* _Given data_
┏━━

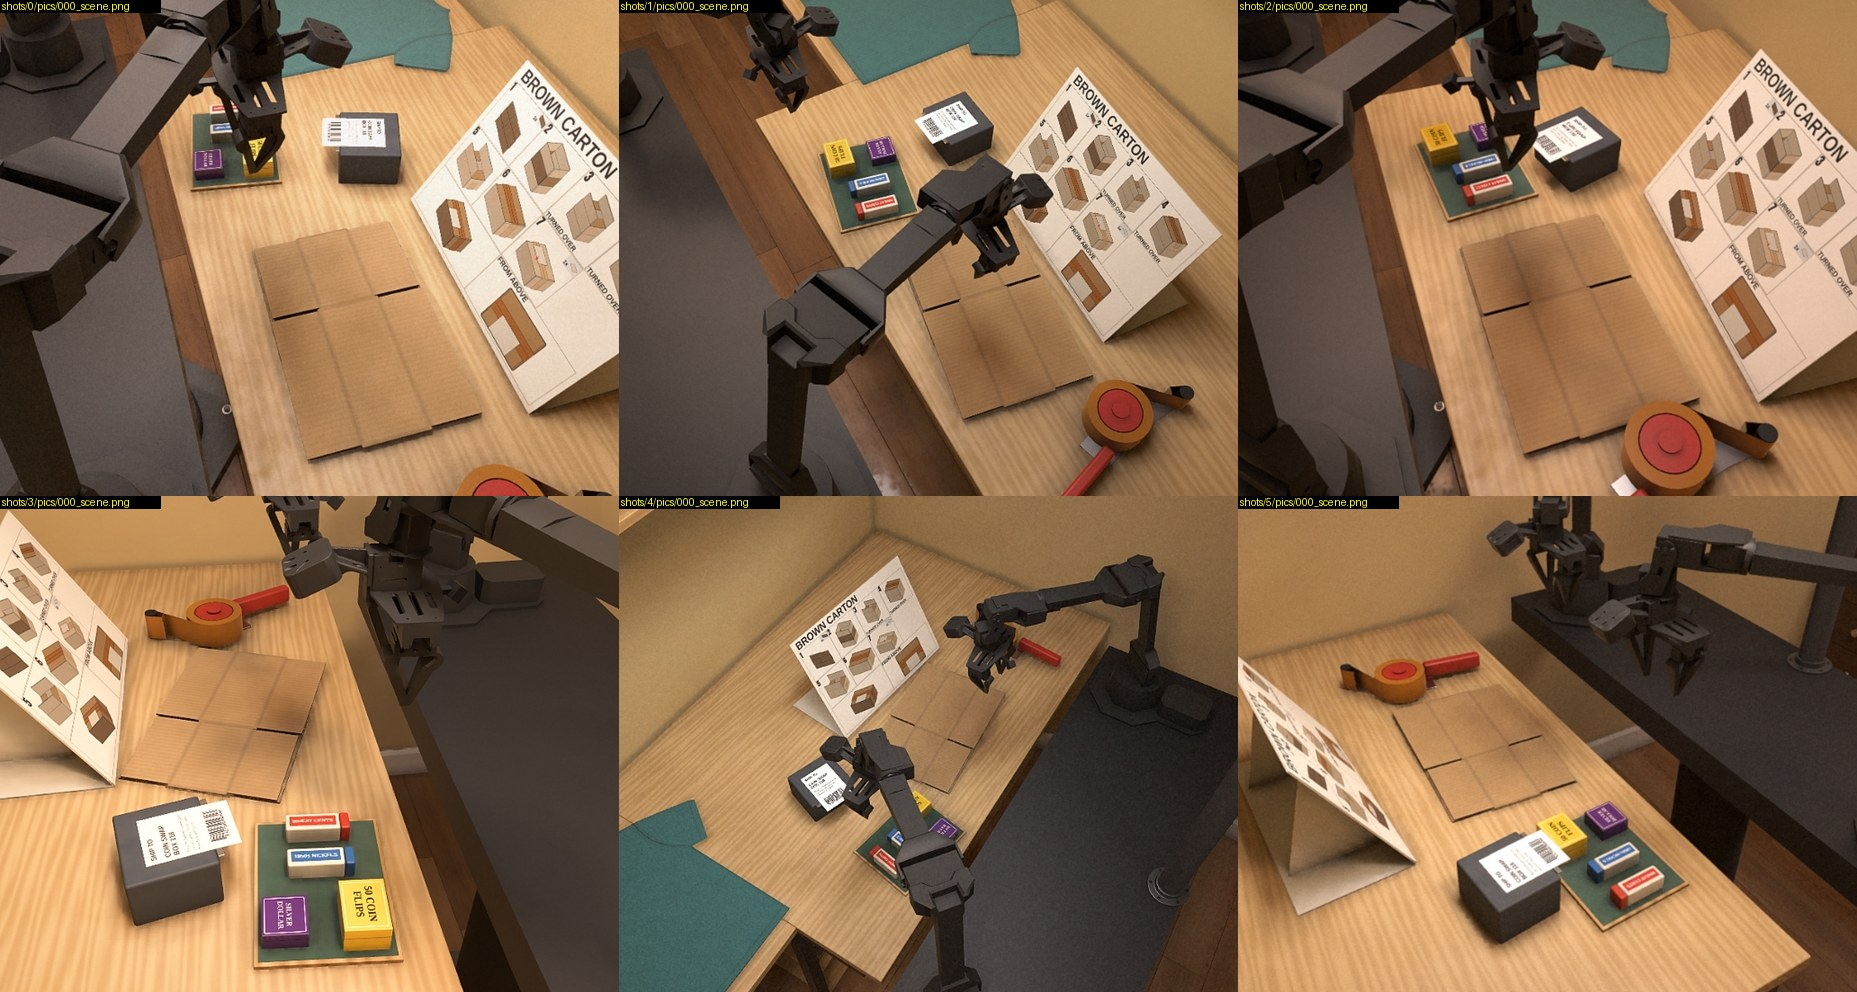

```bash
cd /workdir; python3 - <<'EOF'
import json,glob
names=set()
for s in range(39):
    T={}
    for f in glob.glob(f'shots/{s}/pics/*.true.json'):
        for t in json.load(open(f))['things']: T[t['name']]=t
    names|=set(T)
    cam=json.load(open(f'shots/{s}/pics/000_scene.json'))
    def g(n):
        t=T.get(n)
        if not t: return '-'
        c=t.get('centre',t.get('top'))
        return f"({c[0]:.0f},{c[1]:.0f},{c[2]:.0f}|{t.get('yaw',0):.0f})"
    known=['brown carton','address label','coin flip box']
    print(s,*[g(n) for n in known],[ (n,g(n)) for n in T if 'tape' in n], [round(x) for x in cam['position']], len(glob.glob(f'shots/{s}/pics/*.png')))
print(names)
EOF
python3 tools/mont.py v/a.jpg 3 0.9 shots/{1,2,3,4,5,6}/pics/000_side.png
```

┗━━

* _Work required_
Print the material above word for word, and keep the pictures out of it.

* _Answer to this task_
```bash
cd /workdir; python3 - <<'EOF'
import json,glob
names=set()
for s in range(39):
    T={}
    for f in glob.glob(f'shots/{s}/pics/*.true.json'):
        for t in json.load(open(f))['things']: T[t['name']]=t
    names|=set(T)
    cam=json.load(open(f'shots/{s}/pics/000_scene.json'))
    def g(n):
        t=T.get(n)
        if not t: return '-'
        c=t.get('centre',t.get('top'))
        return f"({c[0]:.0f},{c[1]:.0f},{c[2]:.0f}|{t.get('yaw',0):.0f})"
    known=['brown carton','address label','coin flip box']
    print(s,*[g(n) for n in known],[ (n,g(n)) for n in T if 'tape' in n], [round(x) for x in cam['position']], len(glob.glob(f'shots/{s}/pics/*.png')))
print(names)
EOF
python3 tools/mont.py v/a.jpg 3 0.9 shots/{1,2,3,4,5,6}/pics/000_side.png
```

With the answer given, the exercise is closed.